Which as you know is not a fair argument, unless you are a bleeding-hearted mushy thinker with girly underpants on.
richard said…
Personality and intellect are separate?

Go read Fawcett's review, then come back to tell me whether he counts as codgerly, grumpy, and/or eccentric. I've never met him, though I've read an awful lot of his books and essays, but I'd have a hard time supporting a description of his critical stance that doesn't include these terms, or terms like them.

In the review, for example, he explains that he ran two litmus tests he applies to the book, with the descriptor "both of which you might find strange, but which are fairly characteristic of the way I see the world."

And I don't have his book Unusual Circumstances, Interesting Times at home, but at one point he remarks (if I may paraphrase) that Jorge Luis Borges did the world of literature incalculable damage, and that he is glad the horrid bug-eyed little toad is dead. Barely a paraphrase: I remember it pretty clearly.

Right, off to put my girly underpants back on.
George said…
Just discovered your blog thanks to Kishkan, whom I've known and admired (in all ways) for decades. I had Googled this title of hers to remind myself of the subtitle. (My copy of the book is not with me as I write.) What a lovely blog. From the look of this page, even a lovely war.

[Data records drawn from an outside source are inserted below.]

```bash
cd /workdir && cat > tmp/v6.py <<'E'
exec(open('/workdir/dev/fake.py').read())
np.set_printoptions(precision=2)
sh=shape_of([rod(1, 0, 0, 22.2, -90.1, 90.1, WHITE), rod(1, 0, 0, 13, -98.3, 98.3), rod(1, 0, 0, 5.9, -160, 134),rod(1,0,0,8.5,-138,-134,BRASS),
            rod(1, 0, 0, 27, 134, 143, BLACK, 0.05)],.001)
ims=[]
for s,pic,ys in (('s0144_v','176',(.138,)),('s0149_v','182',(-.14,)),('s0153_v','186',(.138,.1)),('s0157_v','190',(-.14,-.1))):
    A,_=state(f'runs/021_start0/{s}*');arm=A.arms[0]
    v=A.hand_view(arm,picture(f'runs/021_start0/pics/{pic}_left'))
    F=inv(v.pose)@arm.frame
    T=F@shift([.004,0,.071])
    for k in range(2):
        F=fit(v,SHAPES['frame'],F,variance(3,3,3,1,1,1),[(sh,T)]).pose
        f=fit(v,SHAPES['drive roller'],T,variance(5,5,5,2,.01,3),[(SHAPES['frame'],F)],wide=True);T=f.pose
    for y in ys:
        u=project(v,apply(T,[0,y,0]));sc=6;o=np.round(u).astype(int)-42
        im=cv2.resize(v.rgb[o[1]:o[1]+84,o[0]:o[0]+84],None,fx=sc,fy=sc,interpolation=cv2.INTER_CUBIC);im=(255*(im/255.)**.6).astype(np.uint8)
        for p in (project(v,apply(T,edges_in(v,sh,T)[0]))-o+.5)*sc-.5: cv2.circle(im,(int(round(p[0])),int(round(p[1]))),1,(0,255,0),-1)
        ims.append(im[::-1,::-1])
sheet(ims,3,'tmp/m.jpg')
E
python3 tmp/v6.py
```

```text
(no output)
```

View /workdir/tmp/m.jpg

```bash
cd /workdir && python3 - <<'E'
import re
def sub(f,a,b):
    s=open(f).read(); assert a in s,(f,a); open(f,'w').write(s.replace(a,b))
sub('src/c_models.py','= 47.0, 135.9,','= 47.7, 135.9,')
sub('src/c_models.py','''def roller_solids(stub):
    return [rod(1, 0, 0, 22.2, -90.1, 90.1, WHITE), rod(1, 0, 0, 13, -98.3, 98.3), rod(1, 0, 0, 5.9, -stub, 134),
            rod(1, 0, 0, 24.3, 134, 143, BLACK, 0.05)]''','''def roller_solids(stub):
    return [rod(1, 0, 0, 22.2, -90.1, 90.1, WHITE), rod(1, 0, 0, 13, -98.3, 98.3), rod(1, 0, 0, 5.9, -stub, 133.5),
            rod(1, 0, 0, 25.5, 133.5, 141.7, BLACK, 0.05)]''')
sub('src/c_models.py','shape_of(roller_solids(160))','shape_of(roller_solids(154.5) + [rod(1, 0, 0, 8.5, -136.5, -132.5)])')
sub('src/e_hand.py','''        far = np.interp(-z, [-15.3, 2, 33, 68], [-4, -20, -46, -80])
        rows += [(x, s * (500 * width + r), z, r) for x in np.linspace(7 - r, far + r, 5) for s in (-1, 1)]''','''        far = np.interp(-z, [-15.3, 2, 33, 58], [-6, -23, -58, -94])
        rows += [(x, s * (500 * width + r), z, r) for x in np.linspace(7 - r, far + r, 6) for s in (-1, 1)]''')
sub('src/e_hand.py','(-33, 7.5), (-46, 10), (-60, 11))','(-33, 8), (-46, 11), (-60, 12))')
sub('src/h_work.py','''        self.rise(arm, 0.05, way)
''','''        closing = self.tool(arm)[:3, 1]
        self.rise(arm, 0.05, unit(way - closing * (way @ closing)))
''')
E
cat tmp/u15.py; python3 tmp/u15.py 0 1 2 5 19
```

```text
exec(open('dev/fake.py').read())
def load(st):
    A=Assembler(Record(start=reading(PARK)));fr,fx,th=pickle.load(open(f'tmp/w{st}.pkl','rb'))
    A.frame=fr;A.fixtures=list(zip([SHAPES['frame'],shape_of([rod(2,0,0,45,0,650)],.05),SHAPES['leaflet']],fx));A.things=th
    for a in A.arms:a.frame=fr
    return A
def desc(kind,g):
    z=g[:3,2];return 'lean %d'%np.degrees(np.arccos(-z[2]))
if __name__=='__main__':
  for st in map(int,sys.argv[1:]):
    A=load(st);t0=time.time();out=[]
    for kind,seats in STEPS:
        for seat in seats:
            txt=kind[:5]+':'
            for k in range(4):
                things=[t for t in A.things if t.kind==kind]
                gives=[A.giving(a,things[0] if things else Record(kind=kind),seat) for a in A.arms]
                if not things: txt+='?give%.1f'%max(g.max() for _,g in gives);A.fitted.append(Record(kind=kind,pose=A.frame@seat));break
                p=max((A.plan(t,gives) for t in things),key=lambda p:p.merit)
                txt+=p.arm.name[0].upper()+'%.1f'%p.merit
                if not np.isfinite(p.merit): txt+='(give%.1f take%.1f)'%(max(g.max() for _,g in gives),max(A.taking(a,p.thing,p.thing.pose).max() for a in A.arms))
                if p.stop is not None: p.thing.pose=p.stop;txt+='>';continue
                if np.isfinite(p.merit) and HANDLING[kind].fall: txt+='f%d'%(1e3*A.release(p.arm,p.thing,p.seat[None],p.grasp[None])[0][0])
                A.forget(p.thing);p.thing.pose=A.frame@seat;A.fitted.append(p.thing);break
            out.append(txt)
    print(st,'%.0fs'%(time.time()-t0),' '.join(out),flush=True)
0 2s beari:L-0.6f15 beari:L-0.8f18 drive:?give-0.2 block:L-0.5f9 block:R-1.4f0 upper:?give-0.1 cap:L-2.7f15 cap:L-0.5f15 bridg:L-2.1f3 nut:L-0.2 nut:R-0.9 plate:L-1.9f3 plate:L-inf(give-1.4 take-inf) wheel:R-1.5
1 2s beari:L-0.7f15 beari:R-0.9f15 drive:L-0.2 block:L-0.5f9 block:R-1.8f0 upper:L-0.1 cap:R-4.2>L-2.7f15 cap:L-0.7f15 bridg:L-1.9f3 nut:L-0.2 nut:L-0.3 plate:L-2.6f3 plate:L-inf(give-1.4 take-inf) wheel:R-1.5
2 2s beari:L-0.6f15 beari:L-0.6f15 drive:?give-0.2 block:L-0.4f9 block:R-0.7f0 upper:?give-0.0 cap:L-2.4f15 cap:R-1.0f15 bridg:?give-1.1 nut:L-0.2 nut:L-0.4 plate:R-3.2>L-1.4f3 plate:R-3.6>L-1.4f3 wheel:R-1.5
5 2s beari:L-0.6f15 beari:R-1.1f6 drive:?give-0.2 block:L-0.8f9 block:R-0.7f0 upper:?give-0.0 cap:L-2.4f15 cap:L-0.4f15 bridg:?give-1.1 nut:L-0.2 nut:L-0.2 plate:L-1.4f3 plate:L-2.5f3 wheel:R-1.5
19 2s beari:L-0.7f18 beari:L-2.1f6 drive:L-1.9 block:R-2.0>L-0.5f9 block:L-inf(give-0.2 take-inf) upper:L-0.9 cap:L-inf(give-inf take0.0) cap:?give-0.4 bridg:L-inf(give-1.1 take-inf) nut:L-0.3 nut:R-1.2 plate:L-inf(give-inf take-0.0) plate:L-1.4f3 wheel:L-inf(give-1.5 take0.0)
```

Fawcett is an old friend and sometimes enemy who, as you note, has revelled in the curmudgeonly since he was but a young tad. Fraser's take on your comments seem profoundly ignorant of what a Brian Fawcett is, and are otherwise objectionable on grounds of a Political Correctness I'm sure Fraser will be horrified to be accused of. C'mon, Fraze, we're all getting old enough to be our own grandfathers. Do allow Fawcett to be seen as clearly as Richard does. Probably best review of Brian I've ever seen in (virtual) print. And using that to create an almost entirely virtual glowing review of Theresa's sublime book is an act of near genius.

Brian, pay attention. You've got fans out here.